For some time now within the software development community on Twitter, and by extension, some in the project management community, there has been an ongoing discussion surrounding a concept called No Estimates. Actually, the discussion (sometimes heated) has been around the hashtag #NoEstimates.

These discussions started out, as most discussions do, as an interaction between supposed professionals over a central concept, with both proponents and opponents, supporters and detractors. And like most conversations on the internet, it soon devolved into name calling, accusations of trolling, questioning of professionalism or qualifications, blocking of accounts, etc.

– I’m thinking of Godwins’ Law here – “As an online discussion grows longer, the probability of a comparison involving Nazis or Hitler approaches.”

Both sides (and yes, sadly it was divided into ‘sides’) quickly began digging in and defending their territory. An added component of this debate is that it included professionals from both the software development and project management realms, and as anyone who’s spent any time with both groups knows, there’s already a pre-existing animosity between the two groups. PM professionals tend to look at s/w devs as trying to skirt the more critical aspects of project management, and those on the s/w side look at PM’s as being too ‘controlling’ and not understanding the nuances and processes of development.

On the surface, this seems like a fairly straightforward issue… some are saying stop doing estimates, and some are saying they’re a necessary part of all projects.

Simple, right? Not so much.

After watching much back and forth, name calling, innuendo, insinuations, snark and sarcasm, I decided to try and see if I could make some sense of it all.

I put out a simple question on Twitter – “Q (sincere) for #NoEstimates proponents – what ‘problem’ is being solved? Products/results actually ‘better/more reliable’, or just faster?

As expected, I got some quick responses, most along the party lines of previous discussions. But to my surprise, I also received a note from Woody Zuill (@WoodyZuill), the creator of the #NoEstimates hashtag, offering to speak with me directly (no 140 character limit) on what his original concept of #NoEstimates was, and is. Not being a fool or wanting to waste an opportunity, I jumped at the chance and we quickly arranged a time to talk later that same day (I love the internet sometimes).
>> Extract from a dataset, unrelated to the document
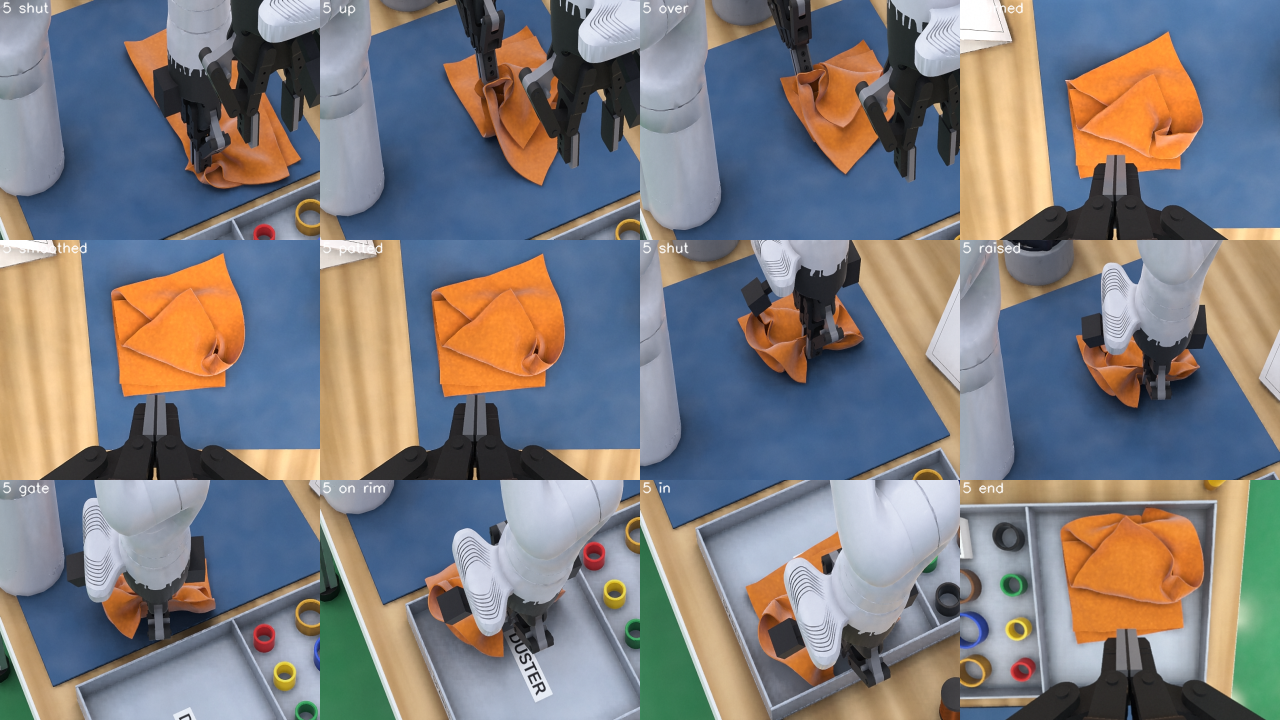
The following are my take-aways from that almost hour-long conversation (Woody, feel free to correct me anywhere I have misstated or misunderstood our conversation.)


Per Woody, the #NoEstimates concept came as a result of some projects that he was working on several years ago that involved some new developments in already challenged projects. Rather than develop an estimate that was going to largely be guesswork on his part or have a low confidence level, he and the project Owner agreed to proceed with the development without first building an estimate (this is key, so remember it for later).

Following the successful completion of the project, and what turned into a lengthly association (collaboration), Woody wrote several articles about his experiences in developing without estimating. He also posted the idea to Twitter, using the hashtag #NoEstimates. That’s where things started to go…. well, you can decide for yourself if they got better or worse.


The #NoEstimates hashtag was Woody’s attempt to begin a dialogue with other s/w devs that were seeing some the same things he was. It was a quick way to throw out an idea and get some feedback. The #NoEstimates hashtag is short, simple, and gets to the heart of the concept.

And it’s worked. Woody told me that since the #NoEstimates tag started he’s had 200+ Skype calls or in-person meetings to discuss the idea, with people on both sides of the discussion. So in that respect, he’s accomplished his goal, he’s started a conversation.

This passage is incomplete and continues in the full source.